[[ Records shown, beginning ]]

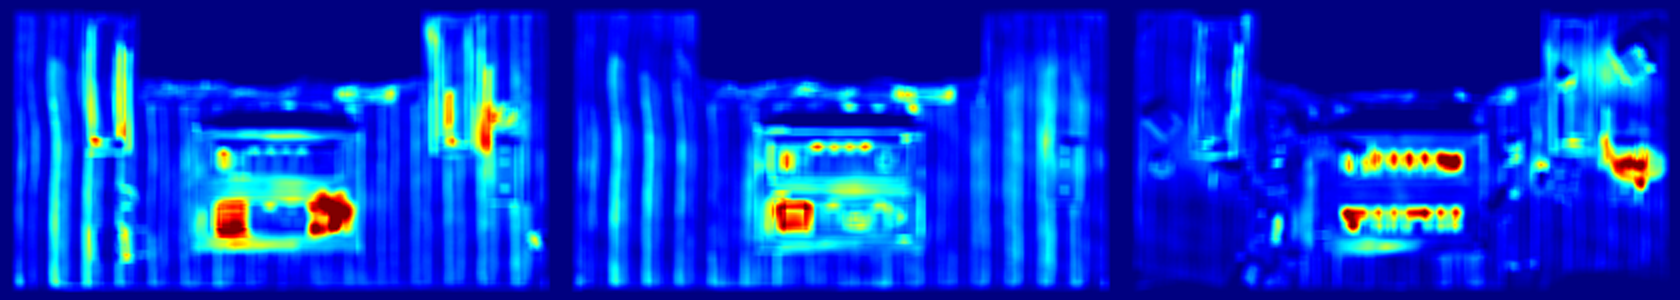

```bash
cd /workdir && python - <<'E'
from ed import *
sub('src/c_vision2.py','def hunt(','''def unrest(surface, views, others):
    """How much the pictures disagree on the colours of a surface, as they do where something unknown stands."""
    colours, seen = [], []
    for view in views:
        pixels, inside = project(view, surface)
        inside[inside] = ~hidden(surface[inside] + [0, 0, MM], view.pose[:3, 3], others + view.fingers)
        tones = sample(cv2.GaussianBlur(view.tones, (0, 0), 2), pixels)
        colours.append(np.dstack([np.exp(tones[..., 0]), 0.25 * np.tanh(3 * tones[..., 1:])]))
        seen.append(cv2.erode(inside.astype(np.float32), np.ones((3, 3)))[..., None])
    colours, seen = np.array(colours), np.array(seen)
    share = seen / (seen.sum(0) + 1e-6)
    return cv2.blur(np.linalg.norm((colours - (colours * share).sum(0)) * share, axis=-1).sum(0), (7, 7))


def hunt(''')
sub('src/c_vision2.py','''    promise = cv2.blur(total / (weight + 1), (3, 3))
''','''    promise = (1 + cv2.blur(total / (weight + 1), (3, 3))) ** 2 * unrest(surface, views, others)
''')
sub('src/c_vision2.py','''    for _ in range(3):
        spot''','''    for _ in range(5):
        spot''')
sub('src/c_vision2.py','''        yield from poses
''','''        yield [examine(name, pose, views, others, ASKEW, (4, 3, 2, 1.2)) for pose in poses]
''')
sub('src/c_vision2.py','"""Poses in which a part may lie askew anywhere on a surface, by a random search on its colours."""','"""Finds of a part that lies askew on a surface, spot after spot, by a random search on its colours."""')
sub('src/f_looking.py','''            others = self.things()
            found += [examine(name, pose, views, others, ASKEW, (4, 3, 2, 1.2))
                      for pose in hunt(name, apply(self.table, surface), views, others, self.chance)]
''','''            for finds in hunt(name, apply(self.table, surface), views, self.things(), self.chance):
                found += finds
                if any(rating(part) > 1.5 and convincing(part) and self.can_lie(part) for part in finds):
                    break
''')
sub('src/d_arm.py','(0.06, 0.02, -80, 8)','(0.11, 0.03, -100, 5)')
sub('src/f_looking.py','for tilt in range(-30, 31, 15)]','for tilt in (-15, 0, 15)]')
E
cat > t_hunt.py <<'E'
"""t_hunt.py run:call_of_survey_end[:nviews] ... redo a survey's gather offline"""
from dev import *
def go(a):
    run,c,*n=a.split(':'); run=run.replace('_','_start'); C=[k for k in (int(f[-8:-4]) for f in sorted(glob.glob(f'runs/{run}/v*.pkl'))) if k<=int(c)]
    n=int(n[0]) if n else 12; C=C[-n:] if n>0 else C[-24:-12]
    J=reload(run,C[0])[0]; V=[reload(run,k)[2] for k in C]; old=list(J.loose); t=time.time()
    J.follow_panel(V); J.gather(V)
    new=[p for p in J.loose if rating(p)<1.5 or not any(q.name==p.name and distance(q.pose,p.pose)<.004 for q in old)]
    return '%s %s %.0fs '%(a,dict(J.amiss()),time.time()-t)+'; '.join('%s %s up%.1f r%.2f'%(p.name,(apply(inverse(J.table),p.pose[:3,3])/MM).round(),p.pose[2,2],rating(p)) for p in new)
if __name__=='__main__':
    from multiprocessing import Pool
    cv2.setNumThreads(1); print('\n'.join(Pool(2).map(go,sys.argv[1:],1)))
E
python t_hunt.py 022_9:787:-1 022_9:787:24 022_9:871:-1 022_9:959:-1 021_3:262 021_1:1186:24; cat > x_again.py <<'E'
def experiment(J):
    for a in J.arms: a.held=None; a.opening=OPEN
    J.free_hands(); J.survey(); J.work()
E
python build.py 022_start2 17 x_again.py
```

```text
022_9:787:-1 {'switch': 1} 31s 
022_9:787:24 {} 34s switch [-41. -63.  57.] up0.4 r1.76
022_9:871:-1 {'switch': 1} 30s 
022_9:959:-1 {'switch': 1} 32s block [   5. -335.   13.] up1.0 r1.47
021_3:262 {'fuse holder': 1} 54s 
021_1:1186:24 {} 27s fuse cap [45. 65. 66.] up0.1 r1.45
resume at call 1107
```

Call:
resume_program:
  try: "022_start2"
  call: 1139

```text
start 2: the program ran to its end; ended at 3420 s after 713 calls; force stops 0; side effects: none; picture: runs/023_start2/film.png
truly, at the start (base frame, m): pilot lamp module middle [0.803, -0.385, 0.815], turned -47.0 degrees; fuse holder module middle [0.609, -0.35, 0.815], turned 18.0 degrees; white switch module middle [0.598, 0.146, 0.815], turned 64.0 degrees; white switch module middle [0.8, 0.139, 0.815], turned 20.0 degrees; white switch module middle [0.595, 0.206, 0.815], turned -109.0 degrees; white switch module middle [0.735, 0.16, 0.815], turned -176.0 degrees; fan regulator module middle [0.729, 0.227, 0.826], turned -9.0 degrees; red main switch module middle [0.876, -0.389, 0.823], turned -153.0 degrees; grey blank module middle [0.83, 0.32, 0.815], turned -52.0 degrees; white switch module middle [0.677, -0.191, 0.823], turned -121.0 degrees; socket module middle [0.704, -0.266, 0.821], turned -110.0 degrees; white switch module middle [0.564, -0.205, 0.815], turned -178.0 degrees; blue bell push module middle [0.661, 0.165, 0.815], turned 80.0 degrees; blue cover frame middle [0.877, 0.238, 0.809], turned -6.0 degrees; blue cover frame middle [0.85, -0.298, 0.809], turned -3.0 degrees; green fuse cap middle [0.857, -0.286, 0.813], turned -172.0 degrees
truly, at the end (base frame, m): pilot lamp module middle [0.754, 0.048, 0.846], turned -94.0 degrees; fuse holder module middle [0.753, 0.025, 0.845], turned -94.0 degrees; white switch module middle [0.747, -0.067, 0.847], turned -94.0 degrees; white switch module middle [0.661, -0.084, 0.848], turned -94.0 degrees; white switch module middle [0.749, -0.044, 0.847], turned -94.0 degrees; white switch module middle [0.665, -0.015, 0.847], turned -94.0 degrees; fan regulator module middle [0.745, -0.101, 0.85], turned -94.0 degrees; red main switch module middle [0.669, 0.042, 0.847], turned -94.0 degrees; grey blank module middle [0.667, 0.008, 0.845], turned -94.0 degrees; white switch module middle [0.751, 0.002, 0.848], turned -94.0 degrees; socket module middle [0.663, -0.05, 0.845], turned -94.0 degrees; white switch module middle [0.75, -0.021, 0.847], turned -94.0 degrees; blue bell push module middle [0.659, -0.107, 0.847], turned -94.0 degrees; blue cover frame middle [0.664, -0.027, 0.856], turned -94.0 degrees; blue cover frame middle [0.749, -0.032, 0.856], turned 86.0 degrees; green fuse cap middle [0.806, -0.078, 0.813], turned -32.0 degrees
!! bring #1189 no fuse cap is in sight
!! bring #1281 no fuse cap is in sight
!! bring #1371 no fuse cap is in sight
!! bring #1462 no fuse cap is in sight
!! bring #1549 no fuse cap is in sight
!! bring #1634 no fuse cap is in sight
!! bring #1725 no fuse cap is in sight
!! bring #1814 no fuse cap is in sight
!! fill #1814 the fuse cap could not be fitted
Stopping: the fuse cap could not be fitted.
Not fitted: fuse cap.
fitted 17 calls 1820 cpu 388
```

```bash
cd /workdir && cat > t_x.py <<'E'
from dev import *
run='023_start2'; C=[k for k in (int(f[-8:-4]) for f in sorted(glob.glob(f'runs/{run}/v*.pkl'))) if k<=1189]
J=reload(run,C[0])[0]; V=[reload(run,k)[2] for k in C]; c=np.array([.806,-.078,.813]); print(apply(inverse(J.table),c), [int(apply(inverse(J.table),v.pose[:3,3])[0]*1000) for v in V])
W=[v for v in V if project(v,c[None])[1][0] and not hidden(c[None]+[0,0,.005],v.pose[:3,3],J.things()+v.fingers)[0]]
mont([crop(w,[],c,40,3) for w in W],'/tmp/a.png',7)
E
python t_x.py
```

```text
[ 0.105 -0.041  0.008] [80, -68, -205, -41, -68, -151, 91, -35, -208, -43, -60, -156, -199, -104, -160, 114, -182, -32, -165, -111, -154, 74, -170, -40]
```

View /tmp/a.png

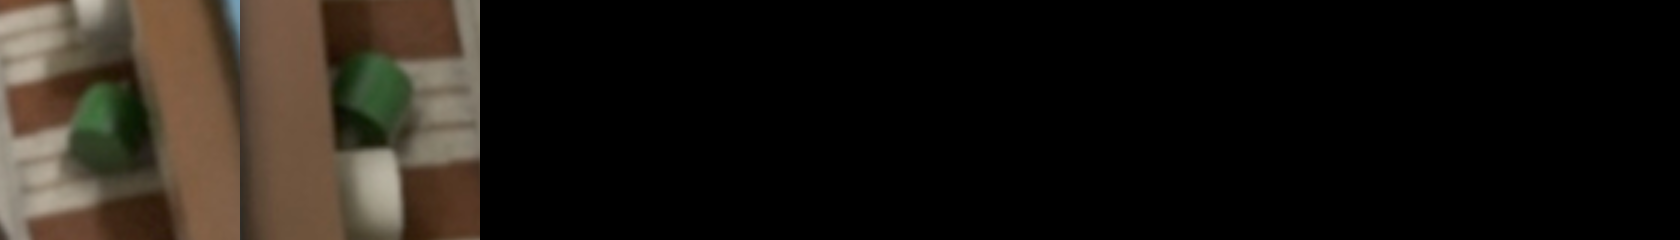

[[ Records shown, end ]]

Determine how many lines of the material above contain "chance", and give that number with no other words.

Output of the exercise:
2